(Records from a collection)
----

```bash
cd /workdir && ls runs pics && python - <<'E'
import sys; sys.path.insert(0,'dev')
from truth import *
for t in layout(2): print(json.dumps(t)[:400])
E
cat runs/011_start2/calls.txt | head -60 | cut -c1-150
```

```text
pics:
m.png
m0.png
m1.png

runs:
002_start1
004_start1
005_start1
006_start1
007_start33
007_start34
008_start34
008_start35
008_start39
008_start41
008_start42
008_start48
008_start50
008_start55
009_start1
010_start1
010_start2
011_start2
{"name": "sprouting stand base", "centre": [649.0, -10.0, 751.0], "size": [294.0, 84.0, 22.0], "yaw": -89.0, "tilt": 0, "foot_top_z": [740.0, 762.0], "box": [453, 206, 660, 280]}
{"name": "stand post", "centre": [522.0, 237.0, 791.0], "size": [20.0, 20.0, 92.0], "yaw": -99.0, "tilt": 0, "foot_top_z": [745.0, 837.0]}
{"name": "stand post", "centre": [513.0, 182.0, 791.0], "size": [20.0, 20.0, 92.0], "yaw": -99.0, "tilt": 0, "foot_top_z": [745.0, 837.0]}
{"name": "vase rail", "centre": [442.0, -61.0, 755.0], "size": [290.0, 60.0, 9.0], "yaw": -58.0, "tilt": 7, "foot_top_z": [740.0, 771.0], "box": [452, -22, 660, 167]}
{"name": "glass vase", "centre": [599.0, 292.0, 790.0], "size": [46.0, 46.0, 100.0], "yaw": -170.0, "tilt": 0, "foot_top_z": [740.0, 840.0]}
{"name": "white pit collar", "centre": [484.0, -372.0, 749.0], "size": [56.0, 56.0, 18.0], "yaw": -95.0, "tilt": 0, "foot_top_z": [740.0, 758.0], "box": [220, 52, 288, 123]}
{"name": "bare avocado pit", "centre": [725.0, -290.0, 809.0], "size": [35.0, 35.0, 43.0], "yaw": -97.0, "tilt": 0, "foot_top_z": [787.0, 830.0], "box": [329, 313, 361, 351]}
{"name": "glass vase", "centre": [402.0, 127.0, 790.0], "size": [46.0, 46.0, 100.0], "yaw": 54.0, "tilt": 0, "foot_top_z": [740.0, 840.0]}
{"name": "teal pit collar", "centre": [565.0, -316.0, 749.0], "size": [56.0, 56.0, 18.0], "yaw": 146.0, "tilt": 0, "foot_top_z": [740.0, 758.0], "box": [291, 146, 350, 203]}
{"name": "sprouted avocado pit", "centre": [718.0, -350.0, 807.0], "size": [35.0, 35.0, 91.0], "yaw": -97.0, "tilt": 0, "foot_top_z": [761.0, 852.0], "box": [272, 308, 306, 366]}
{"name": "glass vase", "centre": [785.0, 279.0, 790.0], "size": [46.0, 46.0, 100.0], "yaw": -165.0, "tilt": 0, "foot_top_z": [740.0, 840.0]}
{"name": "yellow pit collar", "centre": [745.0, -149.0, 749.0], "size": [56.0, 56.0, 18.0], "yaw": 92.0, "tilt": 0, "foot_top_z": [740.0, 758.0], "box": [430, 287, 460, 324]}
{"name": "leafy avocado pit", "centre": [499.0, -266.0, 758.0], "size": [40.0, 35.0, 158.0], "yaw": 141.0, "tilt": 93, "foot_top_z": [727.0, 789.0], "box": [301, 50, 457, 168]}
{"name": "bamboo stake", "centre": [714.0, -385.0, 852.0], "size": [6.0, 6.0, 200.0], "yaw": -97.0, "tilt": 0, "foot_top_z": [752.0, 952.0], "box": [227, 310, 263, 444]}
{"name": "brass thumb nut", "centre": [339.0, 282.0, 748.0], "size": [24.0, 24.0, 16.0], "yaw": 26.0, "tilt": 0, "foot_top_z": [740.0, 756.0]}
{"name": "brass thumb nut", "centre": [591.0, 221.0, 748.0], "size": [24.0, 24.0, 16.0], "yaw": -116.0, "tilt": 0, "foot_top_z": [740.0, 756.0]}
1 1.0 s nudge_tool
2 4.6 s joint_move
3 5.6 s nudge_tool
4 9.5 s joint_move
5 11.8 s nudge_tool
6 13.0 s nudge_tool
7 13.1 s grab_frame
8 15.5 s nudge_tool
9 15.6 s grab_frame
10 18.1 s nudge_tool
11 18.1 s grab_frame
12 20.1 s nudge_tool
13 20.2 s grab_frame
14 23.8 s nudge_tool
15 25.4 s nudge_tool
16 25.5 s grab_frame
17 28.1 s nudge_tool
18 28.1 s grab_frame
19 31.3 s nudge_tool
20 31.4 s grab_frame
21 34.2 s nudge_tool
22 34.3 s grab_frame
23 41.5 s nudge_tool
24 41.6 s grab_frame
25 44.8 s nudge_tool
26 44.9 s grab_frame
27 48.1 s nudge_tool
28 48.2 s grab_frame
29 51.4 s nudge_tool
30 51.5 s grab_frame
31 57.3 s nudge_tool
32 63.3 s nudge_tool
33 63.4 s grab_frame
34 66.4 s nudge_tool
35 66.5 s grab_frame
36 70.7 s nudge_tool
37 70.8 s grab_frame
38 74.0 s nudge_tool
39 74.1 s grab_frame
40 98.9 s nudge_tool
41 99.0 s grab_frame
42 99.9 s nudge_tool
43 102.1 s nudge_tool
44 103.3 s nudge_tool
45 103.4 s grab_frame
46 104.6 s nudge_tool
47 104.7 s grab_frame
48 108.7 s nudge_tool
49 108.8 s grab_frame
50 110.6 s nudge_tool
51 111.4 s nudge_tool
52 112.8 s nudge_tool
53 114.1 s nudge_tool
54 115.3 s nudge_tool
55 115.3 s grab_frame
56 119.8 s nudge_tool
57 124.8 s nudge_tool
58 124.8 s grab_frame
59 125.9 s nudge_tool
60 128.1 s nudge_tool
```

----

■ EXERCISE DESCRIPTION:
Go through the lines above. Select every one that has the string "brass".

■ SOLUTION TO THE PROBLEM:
{"name": "brass thumb nut", "centre": [339.0, 282.0, 748.0], "size": [24.0, 24.0, 16.0], "yaw": 26.0, "tilt": 0, "foot_top_z": [740.0, 756.0]}
{"name": "brass thumb nut", "centre": [591.0, 221.0, 748.0], "size": [24.0, 24.0, 16.0], "yaw": -116.0, "tilt": 0, "foot_top_z": [740.0, 756.0]}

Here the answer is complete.